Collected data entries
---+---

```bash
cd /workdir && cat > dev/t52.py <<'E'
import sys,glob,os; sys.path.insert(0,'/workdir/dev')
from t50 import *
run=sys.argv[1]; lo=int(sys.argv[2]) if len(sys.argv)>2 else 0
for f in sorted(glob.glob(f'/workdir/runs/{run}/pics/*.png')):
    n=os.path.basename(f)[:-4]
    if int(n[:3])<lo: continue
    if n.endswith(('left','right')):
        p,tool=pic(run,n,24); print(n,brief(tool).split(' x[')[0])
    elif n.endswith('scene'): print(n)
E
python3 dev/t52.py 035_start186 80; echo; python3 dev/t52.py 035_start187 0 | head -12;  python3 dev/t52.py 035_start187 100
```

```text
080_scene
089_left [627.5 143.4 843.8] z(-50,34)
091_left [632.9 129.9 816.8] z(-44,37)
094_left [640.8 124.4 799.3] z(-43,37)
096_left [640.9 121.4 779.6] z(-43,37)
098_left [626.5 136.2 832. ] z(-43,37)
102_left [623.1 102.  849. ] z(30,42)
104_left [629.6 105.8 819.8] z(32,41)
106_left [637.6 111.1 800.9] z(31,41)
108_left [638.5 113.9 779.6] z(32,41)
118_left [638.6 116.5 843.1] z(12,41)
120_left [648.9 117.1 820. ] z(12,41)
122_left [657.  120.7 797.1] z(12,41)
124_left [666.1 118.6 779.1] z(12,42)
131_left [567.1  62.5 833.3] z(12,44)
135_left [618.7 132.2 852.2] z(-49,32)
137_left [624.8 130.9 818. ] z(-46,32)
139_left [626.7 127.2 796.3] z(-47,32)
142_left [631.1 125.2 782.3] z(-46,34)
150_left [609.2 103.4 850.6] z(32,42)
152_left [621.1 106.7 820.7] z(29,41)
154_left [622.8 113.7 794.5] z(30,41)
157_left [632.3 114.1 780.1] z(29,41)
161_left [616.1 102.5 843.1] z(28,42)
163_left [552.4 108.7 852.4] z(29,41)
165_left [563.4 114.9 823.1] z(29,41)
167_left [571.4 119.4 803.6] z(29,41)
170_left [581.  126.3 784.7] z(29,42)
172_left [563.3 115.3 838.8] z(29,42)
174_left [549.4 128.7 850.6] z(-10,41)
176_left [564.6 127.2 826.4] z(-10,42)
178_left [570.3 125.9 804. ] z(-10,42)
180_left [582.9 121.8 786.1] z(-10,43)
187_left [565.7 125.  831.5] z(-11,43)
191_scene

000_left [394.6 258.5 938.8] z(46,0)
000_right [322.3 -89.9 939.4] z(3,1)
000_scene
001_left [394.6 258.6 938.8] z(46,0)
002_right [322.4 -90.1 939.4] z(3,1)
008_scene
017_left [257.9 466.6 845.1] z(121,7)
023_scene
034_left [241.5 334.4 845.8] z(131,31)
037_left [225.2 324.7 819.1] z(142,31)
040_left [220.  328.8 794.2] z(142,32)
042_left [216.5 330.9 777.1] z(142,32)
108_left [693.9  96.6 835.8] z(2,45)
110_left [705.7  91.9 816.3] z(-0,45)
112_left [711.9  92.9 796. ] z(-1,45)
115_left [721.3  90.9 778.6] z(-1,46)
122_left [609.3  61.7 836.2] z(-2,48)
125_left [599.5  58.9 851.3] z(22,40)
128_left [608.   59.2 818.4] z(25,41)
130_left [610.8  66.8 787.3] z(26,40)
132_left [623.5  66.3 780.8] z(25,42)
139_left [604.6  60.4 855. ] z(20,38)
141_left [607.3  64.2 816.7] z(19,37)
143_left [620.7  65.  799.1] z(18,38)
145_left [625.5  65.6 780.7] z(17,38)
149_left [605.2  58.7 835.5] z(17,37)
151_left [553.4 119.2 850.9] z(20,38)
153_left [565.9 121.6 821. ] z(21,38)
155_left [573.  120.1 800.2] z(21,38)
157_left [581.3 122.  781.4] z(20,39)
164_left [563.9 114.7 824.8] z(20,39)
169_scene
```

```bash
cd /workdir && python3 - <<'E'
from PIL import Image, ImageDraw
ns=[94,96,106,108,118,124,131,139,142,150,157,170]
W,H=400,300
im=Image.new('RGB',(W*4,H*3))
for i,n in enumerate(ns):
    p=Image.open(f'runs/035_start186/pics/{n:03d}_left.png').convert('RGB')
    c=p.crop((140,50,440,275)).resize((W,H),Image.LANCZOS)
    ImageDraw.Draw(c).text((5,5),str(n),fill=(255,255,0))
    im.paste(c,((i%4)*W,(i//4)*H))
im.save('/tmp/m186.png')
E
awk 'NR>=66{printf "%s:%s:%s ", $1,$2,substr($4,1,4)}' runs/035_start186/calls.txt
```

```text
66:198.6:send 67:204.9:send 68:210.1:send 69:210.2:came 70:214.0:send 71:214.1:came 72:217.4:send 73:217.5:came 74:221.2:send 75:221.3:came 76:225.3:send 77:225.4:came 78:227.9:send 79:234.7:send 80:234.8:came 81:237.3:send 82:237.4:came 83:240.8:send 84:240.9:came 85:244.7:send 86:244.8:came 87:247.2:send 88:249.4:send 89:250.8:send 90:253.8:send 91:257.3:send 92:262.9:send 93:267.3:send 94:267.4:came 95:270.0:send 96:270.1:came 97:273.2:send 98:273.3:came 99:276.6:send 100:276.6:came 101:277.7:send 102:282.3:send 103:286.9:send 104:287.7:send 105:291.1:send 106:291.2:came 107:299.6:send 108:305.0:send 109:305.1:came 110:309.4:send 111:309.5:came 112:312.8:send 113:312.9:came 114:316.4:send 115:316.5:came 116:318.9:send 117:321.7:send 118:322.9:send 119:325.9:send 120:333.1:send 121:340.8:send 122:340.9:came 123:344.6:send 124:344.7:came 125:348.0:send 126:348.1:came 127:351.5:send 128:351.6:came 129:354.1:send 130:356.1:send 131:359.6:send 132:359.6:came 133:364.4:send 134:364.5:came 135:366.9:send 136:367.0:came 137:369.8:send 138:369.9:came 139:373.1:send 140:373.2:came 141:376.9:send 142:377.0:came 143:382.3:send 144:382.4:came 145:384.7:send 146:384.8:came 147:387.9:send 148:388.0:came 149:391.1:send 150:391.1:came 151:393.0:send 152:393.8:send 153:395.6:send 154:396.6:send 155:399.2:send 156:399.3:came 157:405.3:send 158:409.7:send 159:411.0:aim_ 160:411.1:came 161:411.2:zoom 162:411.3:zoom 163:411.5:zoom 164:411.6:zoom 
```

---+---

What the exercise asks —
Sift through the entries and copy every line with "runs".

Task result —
for f in sorted(glob.glob(f'/workdir/runs/{run}/pics/*.png')):
    p=Image.open(f'runs/035_start186/pics/{n:03d}_left.png').convert('RGB')
awk 'NR>=66{printf "%s:%s:%s ", $1,$2,substr($4,1,4)}' runs/035_start186/calls.txt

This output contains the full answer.